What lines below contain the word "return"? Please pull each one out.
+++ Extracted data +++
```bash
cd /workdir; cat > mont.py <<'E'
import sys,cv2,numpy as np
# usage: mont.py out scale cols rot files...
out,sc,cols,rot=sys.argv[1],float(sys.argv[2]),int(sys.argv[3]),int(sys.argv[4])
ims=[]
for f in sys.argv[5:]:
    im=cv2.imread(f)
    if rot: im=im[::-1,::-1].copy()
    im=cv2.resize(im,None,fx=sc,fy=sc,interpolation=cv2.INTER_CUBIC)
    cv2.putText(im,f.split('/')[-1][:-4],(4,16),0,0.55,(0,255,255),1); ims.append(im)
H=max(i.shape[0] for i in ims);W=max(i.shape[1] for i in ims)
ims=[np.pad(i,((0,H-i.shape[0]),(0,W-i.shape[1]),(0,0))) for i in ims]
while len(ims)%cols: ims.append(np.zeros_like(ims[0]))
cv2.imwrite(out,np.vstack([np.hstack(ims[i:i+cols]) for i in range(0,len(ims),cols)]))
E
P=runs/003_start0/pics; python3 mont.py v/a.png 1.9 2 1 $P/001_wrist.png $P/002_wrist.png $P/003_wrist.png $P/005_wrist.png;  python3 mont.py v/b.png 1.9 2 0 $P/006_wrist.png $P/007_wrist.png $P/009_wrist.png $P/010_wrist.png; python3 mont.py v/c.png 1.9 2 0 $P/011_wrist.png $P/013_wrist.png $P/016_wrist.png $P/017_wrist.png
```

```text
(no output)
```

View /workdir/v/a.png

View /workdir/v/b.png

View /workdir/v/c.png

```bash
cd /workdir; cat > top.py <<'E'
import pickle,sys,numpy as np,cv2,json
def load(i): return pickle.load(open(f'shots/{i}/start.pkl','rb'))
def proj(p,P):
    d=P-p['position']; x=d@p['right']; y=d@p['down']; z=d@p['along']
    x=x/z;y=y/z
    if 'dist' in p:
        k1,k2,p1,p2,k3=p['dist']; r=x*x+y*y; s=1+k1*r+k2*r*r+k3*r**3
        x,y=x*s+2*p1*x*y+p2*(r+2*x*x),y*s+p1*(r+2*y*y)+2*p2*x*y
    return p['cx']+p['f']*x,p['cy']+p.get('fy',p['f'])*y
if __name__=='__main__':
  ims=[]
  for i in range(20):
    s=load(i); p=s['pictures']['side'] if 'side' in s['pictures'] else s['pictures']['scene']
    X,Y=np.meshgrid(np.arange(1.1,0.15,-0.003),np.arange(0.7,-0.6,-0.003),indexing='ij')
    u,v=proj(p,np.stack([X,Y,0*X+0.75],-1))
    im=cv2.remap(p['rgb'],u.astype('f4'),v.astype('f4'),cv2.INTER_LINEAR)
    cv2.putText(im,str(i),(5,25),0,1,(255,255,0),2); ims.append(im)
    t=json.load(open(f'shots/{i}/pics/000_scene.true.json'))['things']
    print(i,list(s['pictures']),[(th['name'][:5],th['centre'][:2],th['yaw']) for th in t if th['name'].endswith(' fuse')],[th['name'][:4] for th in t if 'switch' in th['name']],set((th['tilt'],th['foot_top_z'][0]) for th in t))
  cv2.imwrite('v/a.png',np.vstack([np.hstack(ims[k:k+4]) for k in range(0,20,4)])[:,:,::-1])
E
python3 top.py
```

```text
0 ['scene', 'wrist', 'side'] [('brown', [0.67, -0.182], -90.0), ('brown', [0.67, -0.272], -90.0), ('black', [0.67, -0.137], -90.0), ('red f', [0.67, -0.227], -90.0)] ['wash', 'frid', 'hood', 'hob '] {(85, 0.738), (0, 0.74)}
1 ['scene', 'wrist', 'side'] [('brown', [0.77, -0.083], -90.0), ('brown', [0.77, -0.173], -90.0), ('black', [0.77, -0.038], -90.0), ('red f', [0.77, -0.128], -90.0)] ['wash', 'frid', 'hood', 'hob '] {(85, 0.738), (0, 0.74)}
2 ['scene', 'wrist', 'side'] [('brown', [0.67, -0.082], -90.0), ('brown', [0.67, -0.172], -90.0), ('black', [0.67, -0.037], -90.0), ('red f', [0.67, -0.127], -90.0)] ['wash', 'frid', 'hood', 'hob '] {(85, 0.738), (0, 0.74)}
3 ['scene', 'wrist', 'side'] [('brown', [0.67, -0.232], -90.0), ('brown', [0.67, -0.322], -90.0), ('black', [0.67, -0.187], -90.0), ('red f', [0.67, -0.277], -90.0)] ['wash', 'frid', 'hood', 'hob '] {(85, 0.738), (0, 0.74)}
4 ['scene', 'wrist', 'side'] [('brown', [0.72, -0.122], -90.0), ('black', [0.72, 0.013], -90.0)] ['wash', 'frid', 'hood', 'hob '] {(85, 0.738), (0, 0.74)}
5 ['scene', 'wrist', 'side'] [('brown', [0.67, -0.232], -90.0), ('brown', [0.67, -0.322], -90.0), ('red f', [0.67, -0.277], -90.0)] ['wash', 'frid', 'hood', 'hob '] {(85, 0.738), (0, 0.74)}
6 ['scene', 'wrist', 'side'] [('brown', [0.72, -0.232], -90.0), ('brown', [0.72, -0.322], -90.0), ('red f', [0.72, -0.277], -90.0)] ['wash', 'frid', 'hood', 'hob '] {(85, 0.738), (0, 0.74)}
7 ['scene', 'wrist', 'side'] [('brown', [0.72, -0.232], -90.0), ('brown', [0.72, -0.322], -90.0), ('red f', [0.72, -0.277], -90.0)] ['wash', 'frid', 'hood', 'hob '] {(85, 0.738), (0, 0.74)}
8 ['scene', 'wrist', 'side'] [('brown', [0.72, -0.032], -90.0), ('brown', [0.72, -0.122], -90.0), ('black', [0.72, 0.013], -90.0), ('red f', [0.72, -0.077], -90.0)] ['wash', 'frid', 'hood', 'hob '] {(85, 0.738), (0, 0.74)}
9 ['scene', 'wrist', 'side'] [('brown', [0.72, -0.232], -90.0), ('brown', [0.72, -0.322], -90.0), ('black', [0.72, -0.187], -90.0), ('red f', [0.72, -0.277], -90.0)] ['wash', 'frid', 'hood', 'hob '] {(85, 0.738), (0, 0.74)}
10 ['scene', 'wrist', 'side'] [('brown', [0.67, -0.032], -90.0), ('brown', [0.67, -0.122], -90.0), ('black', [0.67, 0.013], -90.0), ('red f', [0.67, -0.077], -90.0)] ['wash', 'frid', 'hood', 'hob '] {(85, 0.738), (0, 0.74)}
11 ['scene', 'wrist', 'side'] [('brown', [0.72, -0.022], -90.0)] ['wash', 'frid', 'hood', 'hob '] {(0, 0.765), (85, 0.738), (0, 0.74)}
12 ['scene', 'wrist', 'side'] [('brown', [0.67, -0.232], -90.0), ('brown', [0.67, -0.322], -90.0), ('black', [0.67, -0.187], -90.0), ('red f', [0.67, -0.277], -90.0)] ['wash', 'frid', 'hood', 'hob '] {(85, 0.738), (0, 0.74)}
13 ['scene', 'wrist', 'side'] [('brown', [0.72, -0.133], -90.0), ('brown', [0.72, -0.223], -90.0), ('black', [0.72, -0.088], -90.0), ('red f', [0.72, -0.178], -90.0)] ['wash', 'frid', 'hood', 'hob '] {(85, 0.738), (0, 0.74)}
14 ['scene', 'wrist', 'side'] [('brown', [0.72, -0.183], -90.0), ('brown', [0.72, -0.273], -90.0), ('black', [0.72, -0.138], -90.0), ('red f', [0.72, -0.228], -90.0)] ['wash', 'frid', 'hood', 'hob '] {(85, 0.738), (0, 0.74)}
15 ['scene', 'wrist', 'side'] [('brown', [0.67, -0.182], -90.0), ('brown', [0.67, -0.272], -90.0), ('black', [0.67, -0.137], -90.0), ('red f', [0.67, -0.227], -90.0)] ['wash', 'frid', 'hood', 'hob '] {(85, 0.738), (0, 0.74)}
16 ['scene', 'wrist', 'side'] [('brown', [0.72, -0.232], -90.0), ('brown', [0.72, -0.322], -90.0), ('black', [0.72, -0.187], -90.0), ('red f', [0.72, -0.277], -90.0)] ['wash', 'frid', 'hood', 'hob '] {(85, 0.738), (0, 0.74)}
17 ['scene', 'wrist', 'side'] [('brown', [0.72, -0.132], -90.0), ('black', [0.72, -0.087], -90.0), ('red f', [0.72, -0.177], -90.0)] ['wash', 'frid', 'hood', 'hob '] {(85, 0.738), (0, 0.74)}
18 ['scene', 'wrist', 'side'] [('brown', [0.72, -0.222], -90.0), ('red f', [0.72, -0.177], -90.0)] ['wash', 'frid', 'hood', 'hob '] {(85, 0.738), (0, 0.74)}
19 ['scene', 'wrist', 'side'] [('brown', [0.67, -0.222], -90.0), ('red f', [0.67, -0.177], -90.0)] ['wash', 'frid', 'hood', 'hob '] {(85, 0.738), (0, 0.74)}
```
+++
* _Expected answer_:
def load(i): return pickle.load(open(f'shots/{i}/start.pkl','rb'))
    return p['cx']+p['f']*x,p['cy']+p.get('fy',p['f'])*y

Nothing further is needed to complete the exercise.